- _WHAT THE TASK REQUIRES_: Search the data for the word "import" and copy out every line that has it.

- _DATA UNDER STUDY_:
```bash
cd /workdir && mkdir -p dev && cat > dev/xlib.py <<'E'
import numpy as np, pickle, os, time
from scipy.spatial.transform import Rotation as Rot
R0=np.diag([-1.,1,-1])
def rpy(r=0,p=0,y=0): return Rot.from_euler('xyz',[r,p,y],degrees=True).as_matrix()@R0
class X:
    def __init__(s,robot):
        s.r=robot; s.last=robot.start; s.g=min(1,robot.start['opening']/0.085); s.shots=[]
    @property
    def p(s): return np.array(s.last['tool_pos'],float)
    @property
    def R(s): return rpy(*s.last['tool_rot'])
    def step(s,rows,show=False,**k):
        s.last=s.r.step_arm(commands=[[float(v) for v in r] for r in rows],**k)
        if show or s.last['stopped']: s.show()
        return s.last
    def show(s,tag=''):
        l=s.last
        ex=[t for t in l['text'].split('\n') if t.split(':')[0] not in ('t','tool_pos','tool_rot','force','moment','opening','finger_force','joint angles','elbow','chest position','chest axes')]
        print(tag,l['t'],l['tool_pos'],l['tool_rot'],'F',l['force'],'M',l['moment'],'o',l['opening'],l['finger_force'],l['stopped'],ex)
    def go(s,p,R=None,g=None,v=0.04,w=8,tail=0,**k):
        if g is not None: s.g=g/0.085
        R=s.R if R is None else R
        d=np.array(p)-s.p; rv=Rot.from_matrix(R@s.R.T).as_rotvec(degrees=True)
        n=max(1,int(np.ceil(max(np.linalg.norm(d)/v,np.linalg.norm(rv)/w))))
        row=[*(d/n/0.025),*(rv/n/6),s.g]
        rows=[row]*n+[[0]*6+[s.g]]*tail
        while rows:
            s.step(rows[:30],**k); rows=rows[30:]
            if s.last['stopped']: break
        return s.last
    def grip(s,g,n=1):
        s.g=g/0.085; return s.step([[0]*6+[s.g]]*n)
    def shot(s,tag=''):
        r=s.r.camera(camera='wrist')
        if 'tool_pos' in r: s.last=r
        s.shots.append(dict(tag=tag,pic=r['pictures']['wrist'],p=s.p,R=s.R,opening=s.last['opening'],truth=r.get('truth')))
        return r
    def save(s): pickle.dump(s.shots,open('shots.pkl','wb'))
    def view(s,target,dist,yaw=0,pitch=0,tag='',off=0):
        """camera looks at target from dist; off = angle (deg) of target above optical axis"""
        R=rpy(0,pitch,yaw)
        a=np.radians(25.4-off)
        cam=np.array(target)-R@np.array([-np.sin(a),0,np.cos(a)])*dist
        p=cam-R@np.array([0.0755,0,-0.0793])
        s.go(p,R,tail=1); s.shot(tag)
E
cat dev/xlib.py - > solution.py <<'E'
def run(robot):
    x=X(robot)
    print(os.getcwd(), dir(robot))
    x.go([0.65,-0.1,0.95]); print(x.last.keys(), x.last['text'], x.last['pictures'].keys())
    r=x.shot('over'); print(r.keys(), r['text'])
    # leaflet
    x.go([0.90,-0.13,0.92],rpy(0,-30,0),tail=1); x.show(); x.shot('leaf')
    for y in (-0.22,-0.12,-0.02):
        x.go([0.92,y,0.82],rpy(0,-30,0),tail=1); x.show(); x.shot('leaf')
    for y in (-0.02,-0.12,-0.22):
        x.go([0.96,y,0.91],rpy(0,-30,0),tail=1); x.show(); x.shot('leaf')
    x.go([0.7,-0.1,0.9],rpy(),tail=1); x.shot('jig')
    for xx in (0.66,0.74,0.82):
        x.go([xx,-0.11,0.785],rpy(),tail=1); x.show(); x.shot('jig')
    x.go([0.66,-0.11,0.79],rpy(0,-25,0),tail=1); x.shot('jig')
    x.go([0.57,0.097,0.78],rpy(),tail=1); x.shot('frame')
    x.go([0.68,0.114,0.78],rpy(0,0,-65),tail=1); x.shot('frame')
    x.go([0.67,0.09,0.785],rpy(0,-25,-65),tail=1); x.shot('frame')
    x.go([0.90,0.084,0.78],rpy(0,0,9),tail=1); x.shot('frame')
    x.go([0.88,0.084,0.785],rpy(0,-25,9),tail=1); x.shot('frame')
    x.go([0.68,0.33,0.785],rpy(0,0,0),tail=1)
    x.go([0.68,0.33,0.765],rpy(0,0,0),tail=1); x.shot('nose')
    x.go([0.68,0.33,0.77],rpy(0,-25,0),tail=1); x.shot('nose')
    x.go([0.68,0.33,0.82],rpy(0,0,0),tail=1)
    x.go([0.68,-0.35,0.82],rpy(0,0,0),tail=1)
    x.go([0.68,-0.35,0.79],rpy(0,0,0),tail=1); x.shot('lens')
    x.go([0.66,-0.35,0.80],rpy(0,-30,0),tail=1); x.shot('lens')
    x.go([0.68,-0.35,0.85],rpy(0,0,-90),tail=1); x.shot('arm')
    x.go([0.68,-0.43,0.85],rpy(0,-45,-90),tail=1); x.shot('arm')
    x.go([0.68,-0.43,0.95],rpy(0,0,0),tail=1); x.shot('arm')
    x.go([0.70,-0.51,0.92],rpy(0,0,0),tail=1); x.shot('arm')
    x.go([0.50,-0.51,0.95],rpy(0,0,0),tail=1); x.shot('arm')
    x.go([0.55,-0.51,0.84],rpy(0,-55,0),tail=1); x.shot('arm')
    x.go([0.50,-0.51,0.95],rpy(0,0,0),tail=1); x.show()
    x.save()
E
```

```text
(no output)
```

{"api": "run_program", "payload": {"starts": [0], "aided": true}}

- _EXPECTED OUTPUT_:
import numpy as np, pickle, os, time
from scipy.spatial.transform import Rotation as Rot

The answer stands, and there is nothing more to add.